= Leonard Steinman =

American perennial candidate

Leonard J. Steinman II (1952 - August 5, 2023) was an American perennial candidate from Jefferson City, Missouri.

==Personal life==
Steinman was born in Jefferson City, and graduated from Jefferson City High School. Steinman attended classes at Columbia College. He served for four years in the U.S. Navy from 1971 to 1975. He worked as a long-haul truck driver. Steinman's wife Velma also ran for office several times.

Steinman died on August 5, 2023 at age 71.

==Political campaigns==
Steinman frequently ran for office in Missouri, campaigning in hand-painted vans.
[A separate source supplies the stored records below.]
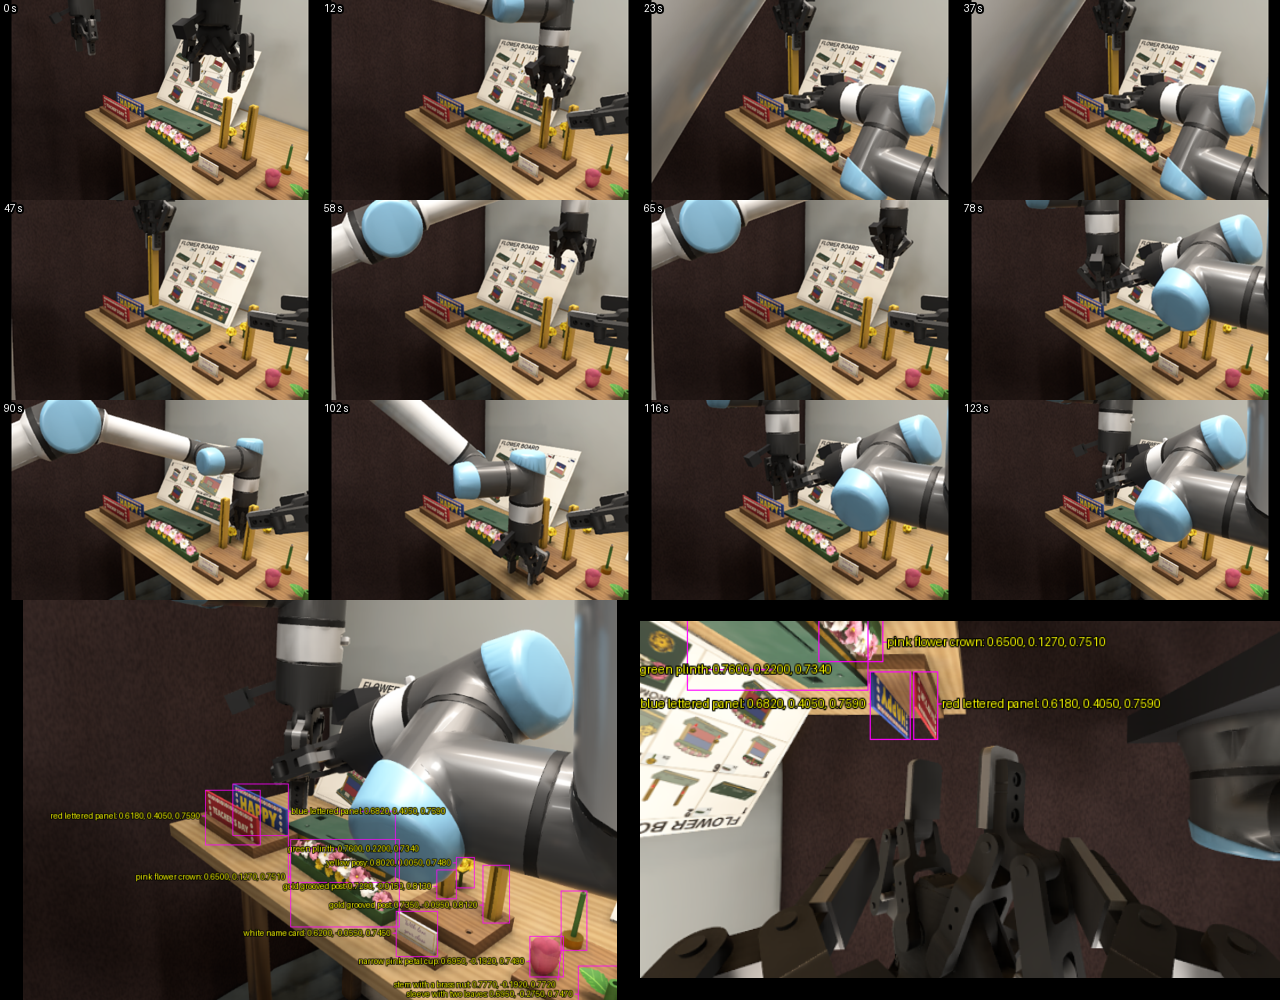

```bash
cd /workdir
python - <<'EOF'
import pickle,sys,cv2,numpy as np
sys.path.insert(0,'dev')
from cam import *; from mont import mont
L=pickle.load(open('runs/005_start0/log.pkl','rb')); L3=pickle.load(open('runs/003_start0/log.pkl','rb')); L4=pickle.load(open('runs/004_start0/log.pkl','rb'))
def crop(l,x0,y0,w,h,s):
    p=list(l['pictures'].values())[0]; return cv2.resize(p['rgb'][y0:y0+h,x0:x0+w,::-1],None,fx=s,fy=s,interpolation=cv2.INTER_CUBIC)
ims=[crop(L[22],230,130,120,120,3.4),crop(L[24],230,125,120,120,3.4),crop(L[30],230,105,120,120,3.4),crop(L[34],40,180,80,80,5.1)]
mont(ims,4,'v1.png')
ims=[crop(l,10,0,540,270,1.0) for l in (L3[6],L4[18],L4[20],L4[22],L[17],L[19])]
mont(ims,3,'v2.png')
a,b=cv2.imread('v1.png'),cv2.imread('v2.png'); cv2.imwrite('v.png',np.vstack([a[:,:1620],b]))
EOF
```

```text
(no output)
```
===2008, Missouri House of Representatives===

2008 Missouri House of Representatives District 114 primary
| Party |  | Candidate | Votes | % |
|---|---|---|---|---|
|  | Democratic | Leonard Steinman | 1,555 | 100.0% |
| Total votes |  |  | 1,555 | 100.0 |

2008 Missouri House of Representatives District 114 general election
| Party |  | Candidate | Votes | % |
|---|---|---|---|---|
|  | Republican | Bill Deeken | 14,016 | 73.6% |
|  | Democratic | Leonard Steinman | 5,028 | 26.4% |
| Total votes |  |  | 19,048 | 100.0 |

===2010, U.S. House===

2010 U.S. House, Missouri District 4, Democratic primary
| Party |  | Candidate | Votes | % |
|---|---|---|---|---|
|  | Democratic | Ike Skelton (incumbent) | 25,919 | 80.53 |
|  | Democratic | Leonard Steinman | 6,268 | 19.47 |
| Total votes |  |  | 32,187 | 100.00 |

===2011, Mayor===
In 2011, Steinman was a candidate for mayor of Jefferson City.

===2012, Governor===
Steinman filed to run in the 2012 Libertarian Party primary for Missouri governor, but his name did not appear on the final ballot.

===2014, U.S. House===

2014 U.S. House of Representatives, Missouri District 3, Republican primary
| Party |  | Candidate | Votes | % |
|---|---|---|---|---|
|  | Republican | Blaine Luetkemeyer (incumbent) | 71,030 | 79.5 |
|  | Republican | John Morris | 9,786 | 10.9 |
|  | Republican | Leonard Steinman | 8,580 | 9.6 |
| Total votes |  |  | 89,396 | 100.0 |

===2015, Mayor===
In 2015, Steinman ran again for mayor of Jefferson City.

===2016, City Council===
In 2016, Steinman ran for the Jefferson City city council.

===2016, Governor===

2016 Missouri Democratic gubernatorial primary
| Party |  | Candidate | Votes | % |
|---|---|---|---|---|
|  | Democratic | Chris Koster | 256,272 | 78.75% |
|  | Democratic | Eric Morrison | 31,474 | 9.67% |
|  | Democratic | Charles Wheeler | 25,756 | 7.92% |
|  | Democratic | Leonard Steinman | 11,911 | 3.66% |
| Total votes |  |  | 325,413 | 100.00% |

===2018, U.S. Senate===

2018 U.S. Senate Missouri Democratic primary
| Party |  | Candidate | Votes | % |
|---|---|---|---|---|
|  | Democratic | Claire McCaskill (incumbent) | 501,872 | 82.60% |
|  | Democratic | Carla Wright | 41,126 | 6.77% |
|  | Democratic | John Hogan | 15,984 | 2.63% |
|  | Democratic | David Faust | 15,958 | 2.63% |
|  | Democratic | Angelica Earl | 15,500 | 2.55% |
|  | Democratic | Travis Gonzalez | 9,480 | 1.56% |
|  | Democratic | Leonard Steinman | 7,657 | 1.26% |
| Total votes |  |  | 607,577 | 100.00% |

===2020, President===
In 2020, Steinman registered for and appeared on the ballot in the 2020 Missouri Democratic presidential primary.

===2020, U.S. House===

Missouri's 3rd congressional district, 2020 Libertarian primary
| Party |  | Candidate | Votes | % |
|---|---|---|---|---|
|  | Libertarian | Leonard J. Steinman II | 627 | 100.0 |
| Total votes |  |  | 627 | 100.0 |

Missouri's 3rd congressional district, 2020
| Party |  | Candidate | Votes | % |
|---|---|---|---|---|
|  | Republican | Blaine Luetkemeyer (incumbent) | 282,866 | 69.4 |
|  | Democratic | Megan Rezabek | 116,095 | 28.5 |
|  | Libertarian | Leonard J. Steinman II | 8,344 | 2.1 |
|  | Write-in |  | 43 | 0.0 |
| Total votes |  |  | 407,348 | 100.0 |
|  | Republican hold |  |  |  |

===2021, City Council===
In 2021, Steinman ran again for city council in Jefferson City.